How Exercise/Fasting Keep Us Healthy

Intense exercise, fasting and an array of hormones, activate cells' disposal system to purge defective or toxic proteins...


The body's ability to adapt to changing conditions and shifting physiologic demand is essential to human survival. In order to do so, each cell in our body must be able to dispose of damaged or unnecessary proteins. This process of quality-control is made effective by critical mechanisms in cellular performance.
Now, a study from Harvard Medical School shows intense exercise, fasting and an array of hormones can activate cells' built-in protein disposal system and enhance our ability to purge defective, toxic or unneeded proteins.

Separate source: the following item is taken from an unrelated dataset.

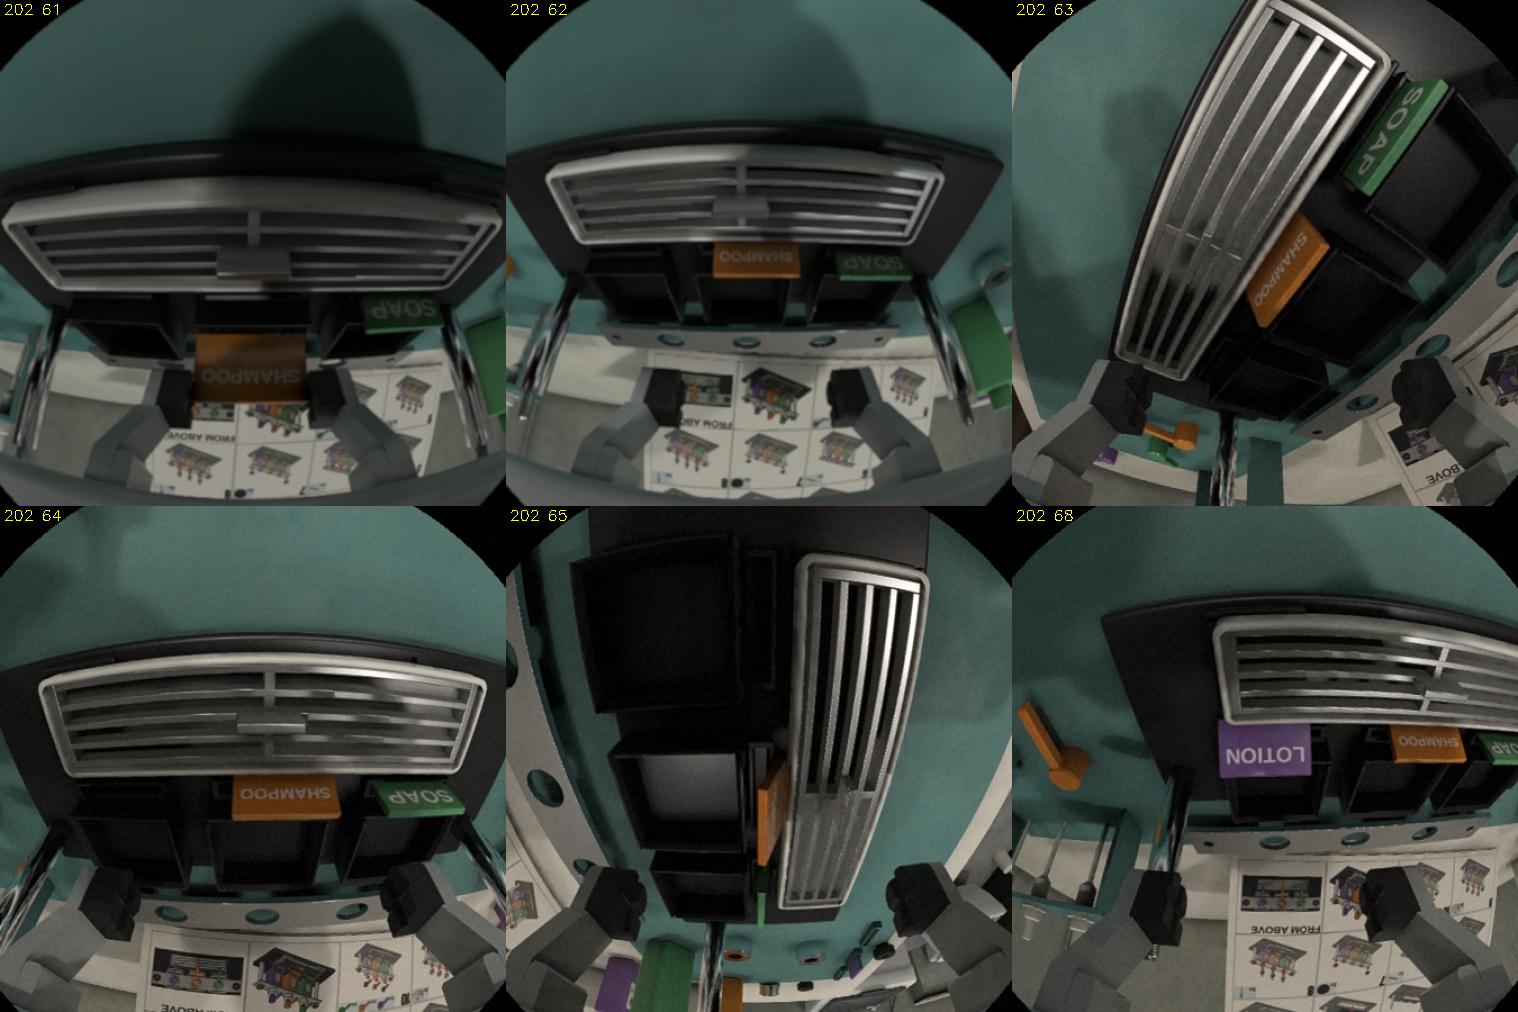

The findings, published in PNAS, reveal a previously unknown mechanism used by the body to rapidly turn on junk-protein removal. This allows cells to adapt their protein content to meet new demands. The study shows this mechanism is triggered by fluctuations in hormone levels, signalling changes in physiologic condition.
"Our findings show that the body has a built-in mechanism for cranking up the molecular machinery responsible for waste-protein removal so critical to the cells' ability to adapt to new conditions."

Alfred Goldberg, senior author on the study and professor of cell biology in the Blavatnik Institute at Harvard Medical School.

Cellular House Cleaning in Disease and Health

Malfunctions in the cells' protein-disposal machinery can lead to accumulation of misfolded proteins, which clog up the cell and interfere with its functions. Over time, misfolded proteins precipitate development of diseases, such as ALS and Alzheimer's.

Biochemical cell systems remove junk proteins with the ubiquitin-proteasome pathway. Defective or unneeded proteins are tagged with ubiquitin molecules and marked for destruction:

• A cell's protein-disposal unit is known as 26S proteasome
26S Proteasome machinery can be pharmacologically boosted
• Rising levels of cAMP then switch on the enzyme protein kinase A.
The team's previous work had shown that cAMP-stimulating drugs enhance destruction of defective or toxic proteins, particularly mutant proteins that can lead to neurodegenerative conditions. However, the new findings, reveal this quality control process is regulated independently of drugs, operating instead by shifts in physiological states which correspond to changes in hormones.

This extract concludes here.